White cement will give best results for lighter colours.

Grey cement will give best results for darker colours.

Limestone will lighten the colour of the mix.

Lighter tone sand will give best results.

The colour of the aggregates, sand and stones will have its own effects, although to a much lesser extent.



Mixing Cycle For Coloured Concrete

When cement, water and iron oxide pigment are present together, water is preferentially absorbed by the cement leaving the pigment in a semi dry stage. This state encourages the clumping together of the pigment particles forming dry balls. This condition of "BALLING" will not breakup totally during the short mixing cycle of the concrete. Large balling creates defects in the product but tiny balling, although imperceptible to the eye, do decrease the overall effectiveness of the pigment. Balling can be easily avoided by using the proper cycle in introducing the pigment into the concrete mix.

The principle of a good concrete mixing cycle is the total spreading of each interacting component before the next one is added.
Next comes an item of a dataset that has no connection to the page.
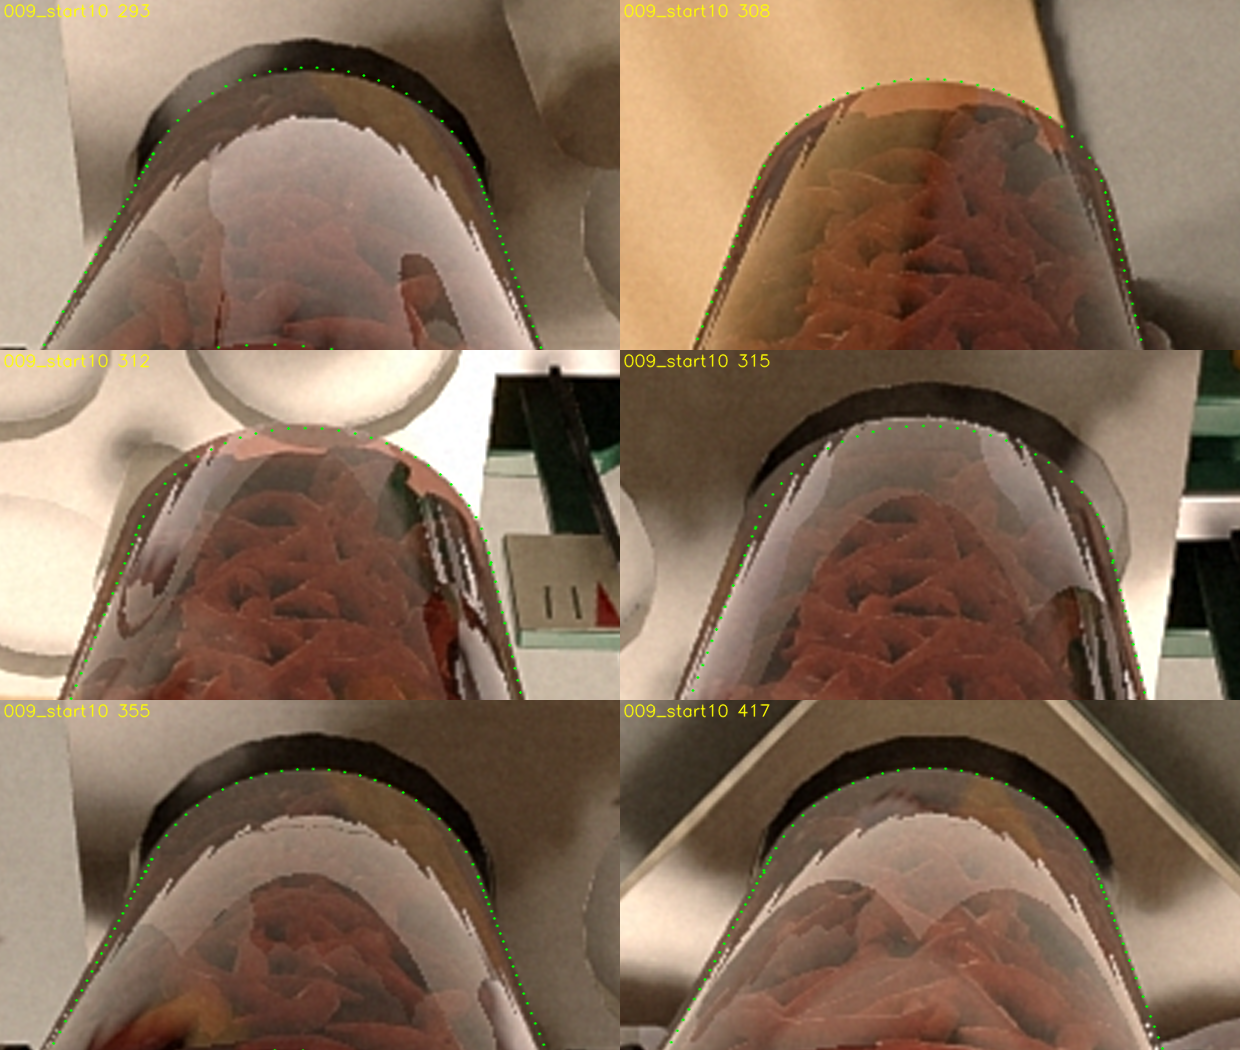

When pigment is introduced into the mix, regardless of where in the cycle it is added, it should be allowed to mix uniformly with the present components before the next step begins. Once spread uniformly, the particles will not clump being forced apart by the other components in the mixer. It is of interest to note here that the cement may also clump together if it is not uniformly spread before water is added.

Based on the above principle, the following cycle emerges as the most efficient way to achieve desirable and optimum results.


Preferred cycle:

  • First the aggregate (stone and sand) are introduced into the mixer and given a short mix.
  • Next the pigment colour is introduced and mixed. This step should be as long as needed to uniformly spread the colour and insure that there are no clumps present. The stone and sand act as a grinding medium and further help in the breakup.
  • Once the colour is properly spread, the cement may be added and mixed. Again insure that it is thoroughly spread before going to the next step.
  • Finally water is then introduced and adjusted to the proper level for the mix.